Blake Allen, one of the female players, told WCAX-TV the transgender student made an inappropriate comment as the volleyball team was changing in the locker room, which triggered an incident between the students.   

After the incident, some members of the girls’ volleyball team objected to having a transgender teammate in the locker room while they were changing. Upon objecting, they were promptly banned from using the girls’ locker room altogether and placed under investigation for harassment.  

Allen told WCAX-TV her issue was not about having a transgender student on the team or even at the school, but specifically in the locker room. “There are biological boys that go into the girls’ bathroom but never a locker room,” she said.  

“It’s a huge thing. Everyone’s asking, ‘So, why aren’t you allowed in the locker room?’ I feel like, for stating my opinion – that I don’t want a biological man changing with me – that I should not have harassment charges or bullying charges. They should all be dropped.”  

Helfant may not be the only employee the district or Millington have retaliated against for their views. 

Blake’s father, Travis Allen, was reportedly suspended without pay as Randolph Union Middle School girls’ soccer coach because he allegedly “misgendered a transgender student in [the] district.” 

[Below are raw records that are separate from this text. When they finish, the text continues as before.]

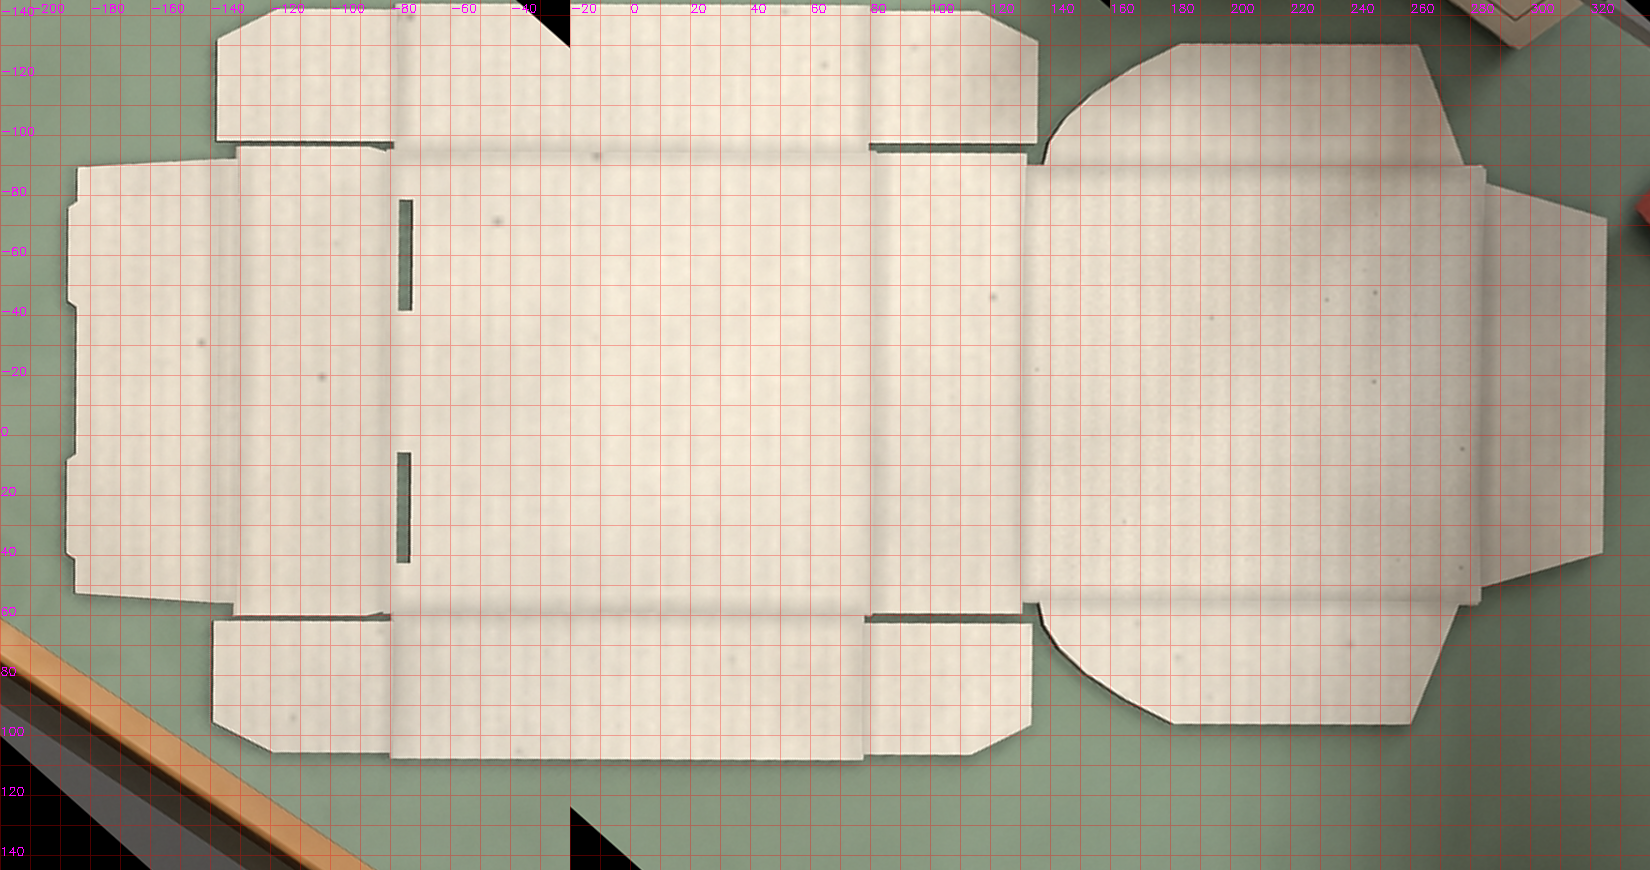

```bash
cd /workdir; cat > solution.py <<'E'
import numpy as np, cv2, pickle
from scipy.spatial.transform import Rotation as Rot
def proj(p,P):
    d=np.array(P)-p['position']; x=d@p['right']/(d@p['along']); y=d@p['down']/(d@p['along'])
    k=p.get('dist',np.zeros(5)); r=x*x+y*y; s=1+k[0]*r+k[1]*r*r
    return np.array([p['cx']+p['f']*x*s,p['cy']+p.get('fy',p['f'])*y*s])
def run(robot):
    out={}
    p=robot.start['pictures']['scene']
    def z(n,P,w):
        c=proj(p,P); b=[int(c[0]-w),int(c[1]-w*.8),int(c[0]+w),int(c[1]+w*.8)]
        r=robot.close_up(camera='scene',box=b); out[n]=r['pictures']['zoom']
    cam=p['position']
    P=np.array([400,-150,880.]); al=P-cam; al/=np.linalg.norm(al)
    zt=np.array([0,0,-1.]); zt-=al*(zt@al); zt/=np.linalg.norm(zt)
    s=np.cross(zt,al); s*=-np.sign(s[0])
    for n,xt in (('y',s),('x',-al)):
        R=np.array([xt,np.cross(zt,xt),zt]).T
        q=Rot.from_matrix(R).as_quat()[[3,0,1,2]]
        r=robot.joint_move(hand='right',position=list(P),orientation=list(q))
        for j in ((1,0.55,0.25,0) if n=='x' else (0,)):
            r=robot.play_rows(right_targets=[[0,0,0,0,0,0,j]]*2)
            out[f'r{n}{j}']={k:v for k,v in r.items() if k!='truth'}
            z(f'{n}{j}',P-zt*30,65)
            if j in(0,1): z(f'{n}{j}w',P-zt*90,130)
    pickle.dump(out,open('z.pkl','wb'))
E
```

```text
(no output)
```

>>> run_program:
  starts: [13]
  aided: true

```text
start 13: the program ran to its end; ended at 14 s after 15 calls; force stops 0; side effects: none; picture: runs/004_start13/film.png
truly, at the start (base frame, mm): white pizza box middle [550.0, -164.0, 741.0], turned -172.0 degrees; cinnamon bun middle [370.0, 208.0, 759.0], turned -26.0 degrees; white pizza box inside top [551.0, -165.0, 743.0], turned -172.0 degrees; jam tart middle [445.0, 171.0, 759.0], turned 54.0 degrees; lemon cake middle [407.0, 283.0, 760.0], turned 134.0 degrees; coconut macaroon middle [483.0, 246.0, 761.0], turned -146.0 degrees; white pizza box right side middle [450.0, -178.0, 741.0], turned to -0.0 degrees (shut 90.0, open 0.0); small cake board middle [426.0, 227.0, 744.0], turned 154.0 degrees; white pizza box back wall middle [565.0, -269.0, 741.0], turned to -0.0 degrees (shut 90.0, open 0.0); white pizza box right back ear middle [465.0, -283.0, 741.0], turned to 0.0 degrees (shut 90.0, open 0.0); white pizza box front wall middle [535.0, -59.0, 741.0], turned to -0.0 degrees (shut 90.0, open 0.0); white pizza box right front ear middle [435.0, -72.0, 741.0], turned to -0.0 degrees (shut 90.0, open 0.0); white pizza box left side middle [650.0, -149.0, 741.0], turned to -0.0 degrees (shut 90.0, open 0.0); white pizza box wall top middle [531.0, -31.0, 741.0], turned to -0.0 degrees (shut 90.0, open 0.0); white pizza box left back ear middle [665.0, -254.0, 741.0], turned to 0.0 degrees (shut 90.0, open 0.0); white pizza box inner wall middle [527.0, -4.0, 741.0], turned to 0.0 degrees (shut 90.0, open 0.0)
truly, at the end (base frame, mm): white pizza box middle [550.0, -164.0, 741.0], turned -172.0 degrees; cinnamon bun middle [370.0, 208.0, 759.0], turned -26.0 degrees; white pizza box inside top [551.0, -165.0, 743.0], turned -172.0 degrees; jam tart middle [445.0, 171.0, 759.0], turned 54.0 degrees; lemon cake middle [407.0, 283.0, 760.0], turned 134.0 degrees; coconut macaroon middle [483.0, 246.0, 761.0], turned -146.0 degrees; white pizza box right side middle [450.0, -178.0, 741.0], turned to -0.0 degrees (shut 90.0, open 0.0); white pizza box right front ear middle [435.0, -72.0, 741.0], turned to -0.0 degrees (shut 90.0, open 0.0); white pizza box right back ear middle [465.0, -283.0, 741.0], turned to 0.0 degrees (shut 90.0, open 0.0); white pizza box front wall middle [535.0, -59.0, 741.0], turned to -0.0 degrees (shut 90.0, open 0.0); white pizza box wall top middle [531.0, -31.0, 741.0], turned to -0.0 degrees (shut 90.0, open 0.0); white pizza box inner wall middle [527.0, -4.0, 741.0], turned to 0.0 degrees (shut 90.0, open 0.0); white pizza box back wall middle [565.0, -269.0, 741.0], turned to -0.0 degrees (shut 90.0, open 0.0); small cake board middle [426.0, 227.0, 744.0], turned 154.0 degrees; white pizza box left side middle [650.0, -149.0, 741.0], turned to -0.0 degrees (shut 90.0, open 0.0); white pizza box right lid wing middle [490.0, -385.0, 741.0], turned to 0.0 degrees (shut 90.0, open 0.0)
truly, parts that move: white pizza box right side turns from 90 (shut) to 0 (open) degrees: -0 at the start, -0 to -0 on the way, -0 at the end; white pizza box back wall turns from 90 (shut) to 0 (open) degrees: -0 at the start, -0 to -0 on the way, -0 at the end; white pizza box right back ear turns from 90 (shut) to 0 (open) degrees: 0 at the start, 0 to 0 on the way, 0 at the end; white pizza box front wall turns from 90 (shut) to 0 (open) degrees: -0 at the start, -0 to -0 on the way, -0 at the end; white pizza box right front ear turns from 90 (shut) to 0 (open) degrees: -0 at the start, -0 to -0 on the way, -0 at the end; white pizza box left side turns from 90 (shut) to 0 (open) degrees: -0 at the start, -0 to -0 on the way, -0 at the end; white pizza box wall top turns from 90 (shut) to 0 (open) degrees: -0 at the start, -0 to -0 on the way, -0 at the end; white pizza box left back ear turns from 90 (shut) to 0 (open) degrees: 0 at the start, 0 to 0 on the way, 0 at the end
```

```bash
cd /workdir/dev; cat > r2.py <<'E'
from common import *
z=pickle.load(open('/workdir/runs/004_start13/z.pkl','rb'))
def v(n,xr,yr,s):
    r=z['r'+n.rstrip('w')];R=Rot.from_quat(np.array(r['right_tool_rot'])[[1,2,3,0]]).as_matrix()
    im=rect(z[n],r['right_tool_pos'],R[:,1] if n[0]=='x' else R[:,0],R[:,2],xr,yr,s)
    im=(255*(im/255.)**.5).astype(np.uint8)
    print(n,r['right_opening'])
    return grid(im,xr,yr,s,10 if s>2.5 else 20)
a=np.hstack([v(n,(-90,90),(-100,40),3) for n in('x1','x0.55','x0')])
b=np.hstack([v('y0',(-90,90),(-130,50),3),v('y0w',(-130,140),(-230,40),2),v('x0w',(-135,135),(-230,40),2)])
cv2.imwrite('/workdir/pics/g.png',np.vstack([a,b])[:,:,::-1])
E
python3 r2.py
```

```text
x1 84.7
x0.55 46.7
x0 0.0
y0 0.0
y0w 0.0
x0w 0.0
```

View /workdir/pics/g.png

Allen told school officials he called the biologically male student a “he” on purpose, Millington wrote in a letter reprimanding Allen.  

“Such conduct is unprofessional and unbecoming, and flies in the face of the Vermont Principal Association’s athletic regulations, Vermont State regulations, and the RUHS Middle-High School expectations,” Millington wrote.  

The letter also said school officials have “significant concerns” about Allen’s ability to “support all of our students as the law requires.”  

In response, Allen offered to avoid using gender pronouns while communicating with transgender students and to take down his social media post, but the district demanded a public apology as well. When he refused, he was suspended.  

His suspension came not long after news reports detailing the district’s treatment of his daughter and her high school volleyball teammates for objecting to having the transgender student use the girls’ locker room while they were changing.